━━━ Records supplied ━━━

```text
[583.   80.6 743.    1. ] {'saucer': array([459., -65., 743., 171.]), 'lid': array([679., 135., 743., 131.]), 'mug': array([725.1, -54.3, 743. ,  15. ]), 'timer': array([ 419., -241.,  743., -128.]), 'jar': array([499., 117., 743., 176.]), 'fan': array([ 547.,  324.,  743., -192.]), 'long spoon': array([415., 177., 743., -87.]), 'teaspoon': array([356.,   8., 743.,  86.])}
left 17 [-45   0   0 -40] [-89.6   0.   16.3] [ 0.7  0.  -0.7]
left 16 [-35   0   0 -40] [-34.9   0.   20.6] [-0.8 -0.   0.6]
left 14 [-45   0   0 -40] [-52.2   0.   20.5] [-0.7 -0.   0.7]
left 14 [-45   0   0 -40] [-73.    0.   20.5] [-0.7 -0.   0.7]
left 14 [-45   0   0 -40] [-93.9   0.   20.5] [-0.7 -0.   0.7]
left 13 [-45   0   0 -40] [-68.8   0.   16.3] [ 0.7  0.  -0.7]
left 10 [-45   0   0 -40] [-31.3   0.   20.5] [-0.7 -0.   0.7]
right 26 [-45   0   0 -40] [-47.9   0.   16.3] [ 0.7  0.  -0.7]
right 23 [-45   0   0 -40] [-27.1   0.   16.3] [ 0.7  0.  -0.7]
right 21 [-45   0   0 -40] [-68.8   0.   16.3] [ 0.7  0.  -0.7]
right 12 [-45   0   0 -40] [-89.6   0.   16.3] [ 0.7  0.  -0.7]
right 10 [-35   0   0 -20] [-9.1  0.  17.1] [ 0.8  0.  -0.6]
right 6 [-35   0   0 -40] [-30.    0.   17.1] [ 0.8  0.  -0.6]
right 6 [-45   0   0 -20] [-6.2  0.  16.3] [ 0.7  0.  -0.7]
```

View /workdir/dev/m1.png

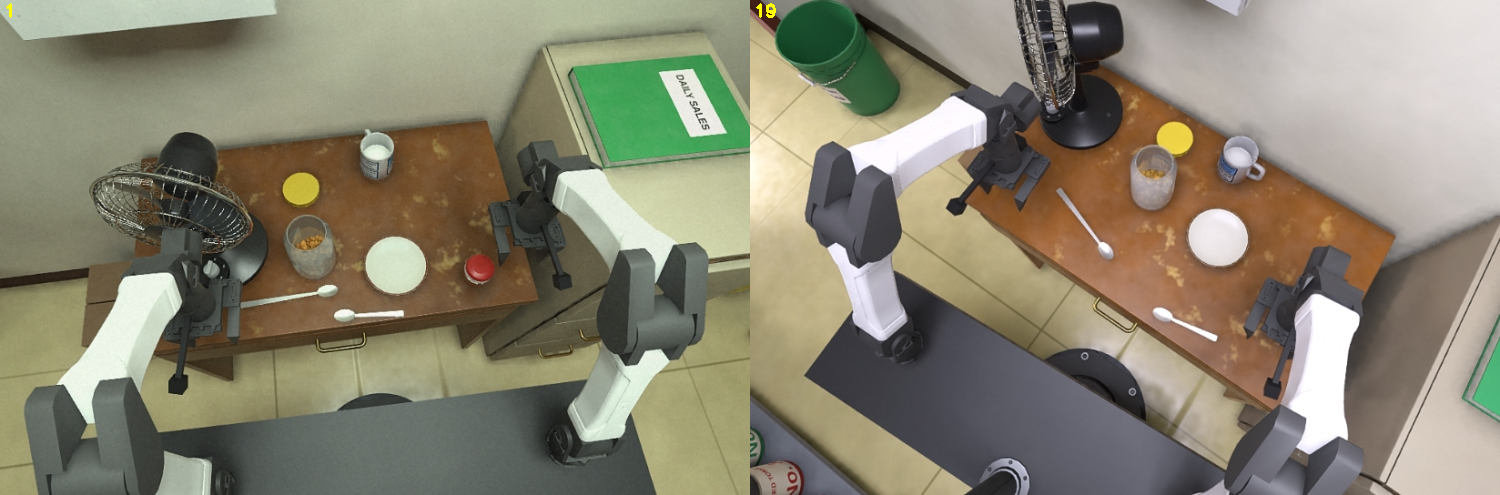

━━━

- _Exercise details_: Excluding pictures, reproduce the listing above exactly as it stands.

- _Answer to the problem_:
```text
[583.   80.6 743.    1. ] {'saucer': array([459., -65., 743., 171.]), 'lid': array([679., 135., 743., 131.]), 'mug': array([725.1, -54.3, 743. ,  15. ]), 'timer': array([ 419., -241.,  743., -128.]), 'jar': array([499., 117., 743., 176.]), 'fan': array([ 547.,  324.,  743., -192.]), 'long spoon': array([415., 177., 743., -87.]), 'teaspoon': array([356.,   8., 743.,  86.])}
left 17 [-45   0   0 -40] [-89.6   0.   16.3] [ 0.7  0.  -0.7]
left 16 [-35   0   0 -40] [-34.9   0.   20.6] [-0.8 -0.   0.6]
left 14 [-45   0   0 -40] [-52.2   0.   20.5] [-0.7 -0.   0.7]
left 14 [-45   0   0 -40] [-73.    0.   20.5] [-0.7 -0.   0.7]
left 14 [-45   0   0 -40] [-93.9   0.   20.5] [-0.7 -0.   0.7]
left 13 [-45   0   0 -40] [-68.8   0.   16.3] [ 0.7  0.  -0.7]
left 10 [-45   0   0 -40] [-31.3   0.   20.5] [-0.7 -0.   0.7]
right 26 [-45   0   0 -40] [-47.9   0.   16.3] [ 0.7  0.  -0.7]
right 23 [-45   0   0 -40] [-27.1   0.   16.3] [ 0.7  0.  -0.7]
right 21 [-45   0   0 -40] [-68.8   0.   16.3] [ 0.7  0.  -0.7]
right 12 [-45   0   0 -40] [-89.6   0.   16.3] [ 0.7  0.  -0.7]
right 10 [-35   0   0 -20] [-9.1  0.  17.1] [ 0.8  0.  -0.6]
right 6 [-35   0   0 -40] [-30.    0.   17.1] [ 0.8  0.  -0.6]
right 6 [-45   0   0 -20] [-6.2  0.  16.3] [ 0.7  0.  -0.7]
```

View /workdir/dev/m1.png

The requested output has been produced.